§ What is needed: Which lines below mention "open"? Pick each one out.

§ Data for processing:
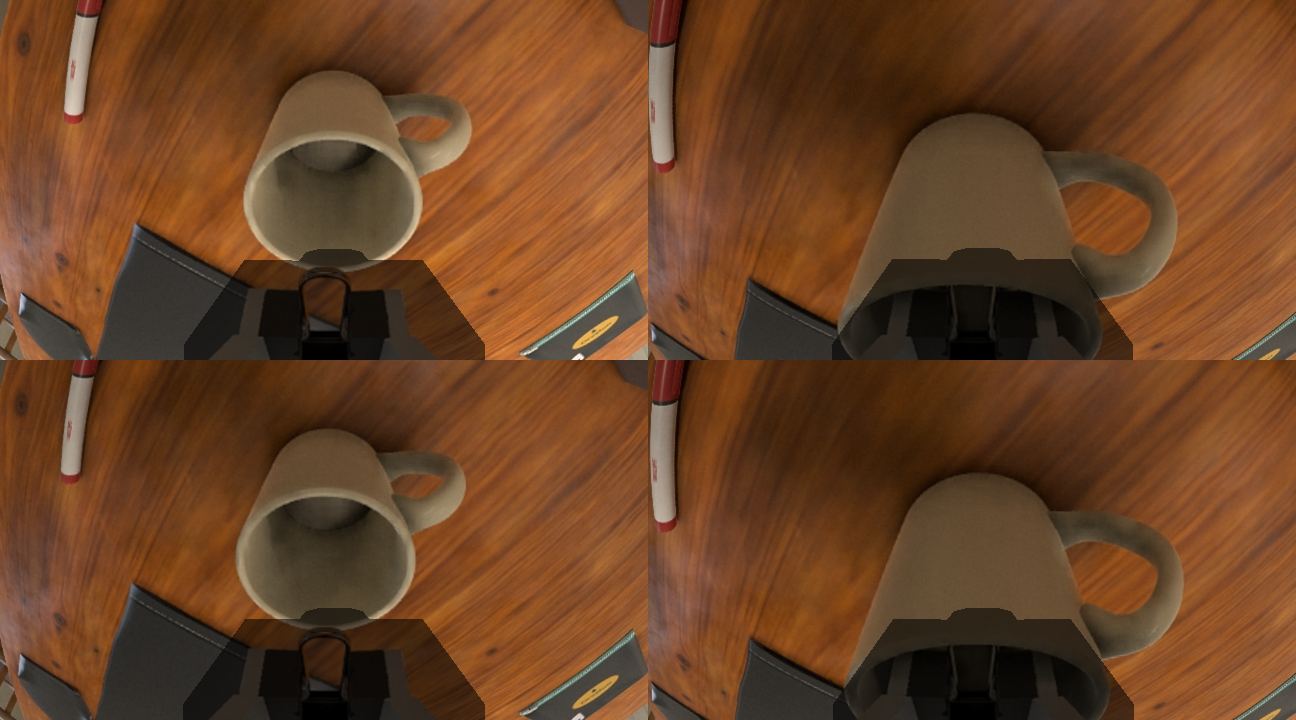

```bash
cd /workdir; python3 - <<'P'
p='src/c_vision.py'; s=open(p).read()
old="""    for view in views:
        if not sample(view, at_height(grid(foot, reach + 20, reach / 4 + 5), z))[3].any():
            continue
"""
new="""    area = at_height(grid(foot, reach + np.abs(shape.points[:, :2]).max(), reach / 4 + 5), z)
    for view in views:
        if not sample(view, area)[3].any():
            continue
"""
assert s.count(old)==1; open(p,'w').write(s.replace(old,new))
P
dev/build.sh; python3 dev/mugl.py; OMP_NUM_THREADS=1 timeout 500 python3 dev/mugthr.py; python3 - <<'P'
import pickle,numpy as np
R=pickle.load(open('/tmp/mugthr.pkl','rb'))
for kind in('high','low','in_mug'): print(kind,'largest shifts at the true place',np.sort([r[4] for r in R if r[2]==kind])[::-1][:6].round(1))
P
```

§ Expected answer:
p='src/c_vision.py'; s=open(p).read()
assert s.count(old)==1; open(p,'w').write(s.replace(old,new))
R=pickle.load(open('/tmp/mugthr.pkl','rb'))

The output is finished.